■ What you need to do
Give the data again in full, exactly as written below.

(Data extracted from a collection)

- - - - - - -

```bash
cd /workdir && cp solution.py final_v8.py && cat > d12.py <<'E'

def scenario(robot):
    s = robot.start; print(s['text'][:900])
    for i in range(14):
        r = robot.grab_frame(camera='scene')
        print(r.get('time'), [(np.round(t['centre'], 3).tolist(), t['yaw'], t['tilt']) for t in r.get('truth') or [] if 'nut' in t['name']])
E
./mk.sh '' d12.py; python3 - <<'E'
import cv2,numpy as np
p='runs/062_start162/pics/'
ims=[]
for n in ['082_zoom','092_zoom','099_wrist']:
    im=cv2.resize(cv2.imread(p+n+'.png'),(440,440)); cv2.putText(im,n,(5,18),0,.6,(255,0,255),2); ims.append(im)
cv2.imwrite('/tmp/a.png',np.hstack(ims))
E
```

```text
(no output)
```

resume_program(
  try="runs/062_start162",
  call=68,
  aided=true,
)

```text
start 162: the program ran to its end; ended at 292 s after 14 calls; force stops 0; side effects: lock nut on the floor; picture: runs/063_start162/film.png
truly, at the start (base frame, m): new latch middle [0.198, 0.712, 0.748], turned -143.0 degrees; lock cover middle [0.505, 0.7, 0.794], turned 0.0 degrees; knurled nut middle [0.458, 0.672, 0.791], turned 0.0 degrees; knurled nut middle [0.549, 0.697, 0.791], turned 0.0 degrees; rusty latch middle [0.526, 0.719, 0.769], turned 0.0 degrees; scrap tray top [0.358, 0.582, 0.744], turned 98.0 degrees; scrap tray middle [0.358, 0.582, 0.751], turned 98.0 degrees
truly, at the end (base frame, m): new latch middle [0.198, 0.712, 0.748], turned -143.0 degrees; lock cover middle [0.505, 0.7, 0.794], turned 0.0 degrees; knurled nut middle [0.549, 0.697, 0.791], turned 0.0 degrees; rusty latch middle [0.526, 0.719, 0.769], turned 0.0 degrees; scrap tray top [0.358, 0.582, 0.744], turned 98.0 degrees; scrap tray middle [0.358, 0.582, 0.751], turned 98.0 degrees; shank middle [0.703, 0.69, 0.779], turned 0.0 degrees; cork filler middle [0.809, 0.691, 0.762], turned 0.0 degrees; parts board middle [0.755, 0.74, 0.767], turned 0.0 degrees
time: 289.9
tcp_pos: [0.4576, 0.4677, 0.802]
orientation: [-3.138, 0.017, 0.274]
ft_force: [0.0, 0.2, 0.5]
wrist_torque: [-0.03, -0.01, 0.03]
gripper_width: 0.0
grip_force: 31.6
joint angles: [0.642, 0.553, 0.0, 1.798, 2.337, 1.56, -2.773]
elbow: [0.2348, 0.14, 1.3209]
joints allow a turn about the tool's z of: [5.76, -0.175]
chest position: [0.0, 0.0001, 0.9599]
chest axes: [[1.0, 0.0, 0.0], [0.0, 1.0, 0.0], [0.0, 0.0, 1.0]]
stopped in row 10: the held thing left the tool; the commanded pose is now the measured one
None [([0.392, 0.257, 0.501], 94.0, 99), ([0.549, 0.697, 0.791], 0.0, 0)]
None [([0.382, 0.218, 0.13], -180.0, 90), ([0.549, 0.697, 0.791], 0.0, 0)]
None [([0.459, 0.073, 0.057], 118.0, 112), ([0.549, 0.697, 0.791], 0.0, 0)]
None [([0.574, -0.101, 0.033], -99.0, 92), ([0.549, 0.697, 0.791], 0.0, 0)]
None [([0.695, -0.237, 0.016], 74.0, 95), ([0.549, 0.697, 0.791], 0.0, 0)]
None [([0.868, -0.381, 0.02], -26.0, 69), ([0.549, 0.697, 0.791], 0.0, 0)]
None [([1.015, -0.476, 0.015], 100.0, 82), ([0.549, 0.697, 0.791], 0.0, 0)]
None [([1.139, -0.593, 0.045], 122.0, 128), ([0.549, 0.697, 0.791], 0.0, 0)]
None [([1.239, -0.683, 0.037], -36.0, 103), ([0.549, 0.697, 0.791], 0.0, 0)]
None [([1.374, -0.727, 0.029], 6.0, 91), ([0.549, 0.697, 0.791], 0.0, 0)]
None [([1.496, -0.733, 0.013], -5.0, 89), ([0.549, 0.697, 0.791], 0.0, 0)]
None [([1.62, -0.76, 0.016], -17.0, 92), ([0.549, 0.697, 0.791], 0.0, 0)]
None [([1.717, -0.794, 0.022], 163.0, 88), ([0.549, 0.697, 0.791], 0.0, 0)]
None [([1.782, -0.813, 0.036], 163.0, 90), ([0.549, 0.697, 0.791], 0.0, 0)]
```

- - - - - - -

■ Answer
```bash
cd /workdir && cp solution.py final_v8.py && cat > d12.py <<'E'

def scenario(robot):
    s = robot.start; print(s['text'][:900])
    for i in range(14):
        r = robot.grab_frame(camera='scene')
        print(r.get('time'), [(np.round(t['centre'], 3).tolist(), t['yaw'], t['tilt']) for t in r.get('truth') or [] if 'nut' in t['name']])
E
./mk.sh '' d12.py; python3 - <<'E'
import cv2,numpy as np
p='runs/062_start162/pics/'
ims=[]
for n in ['082_zoom','092_zoom','099_wrist']:
    im=cv2.resize(cv2.imread(p+n+'.png'),(440,440)); cv2.putText(im,n,(5,18),0,.6,(255,0,255),2); ims.append(im)
cv2.imwrite('/tmp/a.png',np.hstack(ims))
E
```

```text
(no output)
```

resume_program(
  try="runs/062_start162",
  call=68,
  aided=true,
)

```text
start 162: the program ran to its end; ended at 292 s after 14 calls; force stops 0; side effects: lock nut on the floor; picture: runs/063_start162/film.png
truly, at the start (base frame, m): new latch middle [0.198, 0.712, 0.748], turned -143.0 degrees; lock cover middle [0.505, 0.7, 0.794], turned 0.0 degrees; knurled nut middle [0.458, 0.672, 0.791], turned 0.0 degrees; knurled nut middle [0.549, 0.697, 0.791], turned 0.0 degrees; rusty latch middle [0.526, 0.719, 0.769], turned 0.0 degrees; scrap tray top [0.358, 0.582, 0.744], turned 98.0 degrees; scrap tray middle [0.358, 0.582, 0.751], turned 98.0 degrees
truly, at the end (base frame, m): new latch middle [0.198, 0.712, 0.748], turned -143.0 degrees; lock cover middle [0.505, 0.7, 0.794], turned 0.0 degrees; knurled nut middle [0.549, 0.697, 0.791], turned 0.0 degrees; rusty latch middle [0.526, 0.719, 0.769], turned 0.0 degrees; scrap tray top [0.358, 0.582, 0.744], turned 98.0 degrees; scrap tray middle [0.358, 0.582, 0.751], turned 98.0 degrees; shank middle [0.703, 0.69, 0.779], turned 0.0 degrees; cork filler middle [0.809, 0.691, 0.762], turned 0.0 degrees; parts board middle [0.755, 0.74, 0.767], turned 0.0 degrees
time: 289.9
tcp_pos: [0.4576, 0.4677, 0.802]
orientation: [-3.138, 0.017, 0.274]
ft_force: [0.0, 0.2, 0.5]
wrist_torque: [-0.03, -0.01, 0.03]
gripper_width: 0.0
grip_force: 31.6
joint angles: [0.642, 0.553, 0.0, 1.798, 2.337, 1.56, -2.773]
elbow: [0.2348, 0.14, 1.3209]
joints allow a turn about the tool's z of: [5.76, -0.175]
chest position: [0.0, 0.0001, 0.9599]
chest axes: [[1.0, 0.0, 0.0], [0.0, 1.0, 0.0], [0.0, 0.0, 1.0]]
stopped in row 10: the held thing left the tool; the commanded pose is now the measured one
None [([0.392, 0.257, 0.501], 94.0, 99), ([0.549, 0.697, 0.791], 0.0, 0)]
None [([0.382, 0.218, 0.13], -180.0, 90), ([0.549, 0.697, 0.791], 0.0, 0)]
None [([0.459, 0.073, 0.057], 118.0, 112), ([0.549, 0.697, 0.791], 0.0, 0)]
None [([0.574, -0.101, 0.033], -99.0, 92), ([0.549, 0.697, 0.791], 0.0, 0)]
None [([0.695, -0.237, 0.016], 74.0, 95), ([0.549, 0.697, 0.791], 0.0, 0)]
None [([0.868, -0.381, 0.02], -26.0, 69), ([0.549, 0.697, 0.791], 0.0, 0)]
None [([1.015, -0.476, 0.015], 100.0, 82), ([0.549, 0.697, 0.791], 0.0, 0)]
None [([1.139, -0.593, 0.045], 122.0, 128), ([0.549, 0.697, 0.791], 0.0, 0)]
None [([1.239, -0.683, 0.037], -36.0, 103), ([0.549, 0.697, 0.791], 0.0, 0)]
None [([1.374, -0.727, 0.029], 6.0, 91), ([0.549, 0.697, 0.791], 0.0, 0)]
None [([1.496, -0.733, 0.013], -5.0, 89), ([0.549, 0.697, 0.791], 0.0, 0)]
None [([1.62, -0.76, 0.016], -17.0, 92), ([0.549, 0.697, 0.791], 0.0, 0)]
None [([1.717, -0.794, 0.022], 163.0, 88), ([0.549, 0.697, 0.791], 0.0, 0)]
None [([1.782, -0.813, 0.036], 163.0, 90), ([0.549, 0.697, 0.791], 0.0, 0)]
```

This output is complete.